Pani kazała Witkowi pisać na czarnej tablicy pięknie i wyraźnie. Na matematyce pisał cyferki, a na polskim zdania o Murzynku Bambo i Ali. Witkowi z nerwów kreda rozpuszczała się w prawej ręce i zostawiała rozpaćkane ślady na tablicy zamiast pięknych literek. Musiał to ścierać, brać nową kredę i pisać od nowa. Gapiliśmy się i zaśmiewali z każdej rozjechanej, spoconej litery. Pani denerwowała się na Witka i na nas. Krzyczała, by pisał szybciej. My zaczynaliśmy rzucać w Witka ogryzkami i pluliśmy na niego przez lufki kulkami z papieru.
Z Witkiem to było tak: tolerowaliśmy go.
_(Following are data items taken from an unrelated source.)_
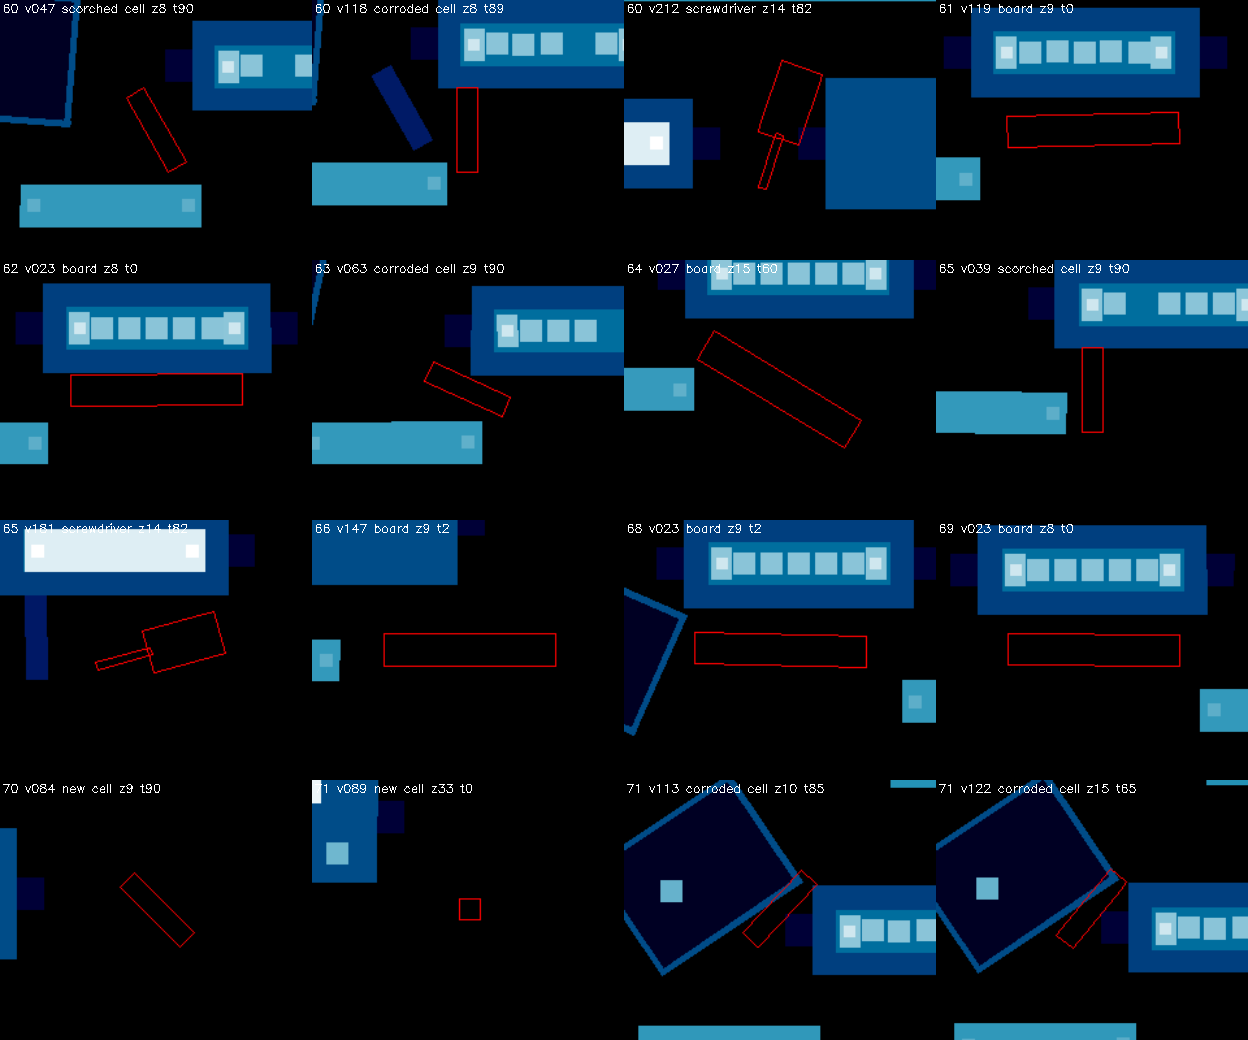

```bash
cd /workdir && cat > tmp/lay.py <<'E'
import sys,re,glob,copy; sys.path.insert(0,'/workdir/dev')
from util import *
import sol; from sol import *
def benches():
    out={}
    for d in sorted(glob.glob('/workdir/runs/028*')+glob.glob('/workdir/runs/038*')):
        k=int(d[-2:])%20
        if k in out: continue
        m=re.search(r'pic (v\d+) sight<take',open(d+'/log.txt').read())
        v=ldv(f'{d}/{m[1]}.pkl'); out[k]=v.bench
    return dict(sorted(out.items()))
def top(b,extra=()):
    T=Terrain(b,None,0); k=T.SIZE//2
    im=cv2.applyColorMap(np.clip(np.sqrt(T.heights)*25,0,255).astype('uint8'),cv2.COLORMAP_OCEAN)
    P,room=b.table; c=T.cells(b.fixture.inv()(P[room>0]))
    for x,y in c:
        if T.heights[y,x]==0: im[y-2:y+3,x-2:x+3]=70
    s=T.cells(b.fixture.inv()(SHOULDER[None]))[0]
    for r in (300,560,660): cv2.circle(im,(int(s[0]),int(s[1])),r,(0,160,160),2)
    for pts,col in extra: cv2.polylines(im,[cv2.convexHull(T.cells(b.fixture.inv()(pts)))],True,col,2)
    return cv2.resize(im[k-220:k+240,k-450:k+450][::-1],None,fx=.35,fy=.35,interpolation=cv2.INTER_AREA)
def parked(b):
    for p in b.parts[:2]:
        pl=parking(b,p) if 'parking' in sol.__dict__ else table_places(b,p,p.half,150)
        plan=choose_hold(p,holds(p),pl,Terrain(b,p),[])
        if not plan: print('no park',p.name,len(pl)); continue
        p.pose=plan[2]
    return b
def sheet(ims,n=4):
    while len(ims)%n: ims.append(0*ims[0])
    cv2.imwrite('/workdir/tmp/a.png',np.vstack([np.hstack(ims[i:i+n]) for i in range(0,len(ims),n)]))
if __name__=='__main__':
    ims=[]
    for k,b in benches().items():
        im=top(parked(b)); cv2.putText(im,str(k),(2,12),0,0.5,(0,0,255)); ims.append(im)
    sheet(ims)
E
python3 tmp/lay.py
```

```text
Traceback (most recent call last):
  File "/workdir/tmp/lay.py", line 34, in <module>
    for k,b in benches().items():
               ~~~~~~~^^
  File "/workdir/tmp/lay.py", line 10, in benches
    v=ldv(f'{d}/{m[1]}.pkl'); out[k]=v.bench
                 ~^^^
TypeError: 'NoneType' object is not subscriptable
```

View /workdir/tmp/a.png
Choć było wiadomo, że mańkuci uprawiali czary i że diabeł robił gesty lewą ręką. Uczyliśmy się o tym na religii.
Witek wiedział, że był od nas gorszy. Gdy się zapomniał, wówczas koledzy przestawali go tolerować i pięścią lub sztachetą przywoływali go do porządku. Pani powtarzała Witkowi od pierwszej klasy, żeby nie pisał lewą ręką. Gdyby nie obnosił się z tym mańkuctwem miałby w porządku. Pięknie rysował. Na koniec został słynnym architektem. W Australii.
Rudy
W naszej klasie była też Jola. Miała bardzo grube włosy. Niestety były rude, taką rudością słonecznej jesieni.
Jolę tolerowaliśmy z dwóch powodów. Prócz tych krzykliwych włosów, urodziła się z szóstym palcem. Na każdej dłoni, po stronie małego palca, miała szew. Oglądaliśmy je wszyscy bardzo dokładnie. Blade zgrubienia ze śladem szycia. Ślad szatana. Jola nie pamiętała tego palca. Obcięto jej go, gdy była zupełnie mała. Rankę zaszyto, a szew potem rósł z Jolą i się rozciągnął. W trzeciej be był wielkości centymetra.
Z Jolą nikt nie chciał siedzieć, bo baliśmy się zarazić od niej tym szóstym palcem. Ale generalnie byliśmy tolerancyjni i zjadaliśmy jej drugie śniadania. Joli nie było na balu na koniec ósmej klasy. Wiedziała, że jest gorsza od nas i że z rudą nikt nie będzie tańczył więc po prostu nie przyszła.
Brązowy
Puji jest Portugalskim Psem Wodnym. Ma błony pławne i gruby ogon, który służy tym psom za ster. Zamiast futra ma włosy, brązowe i faliste.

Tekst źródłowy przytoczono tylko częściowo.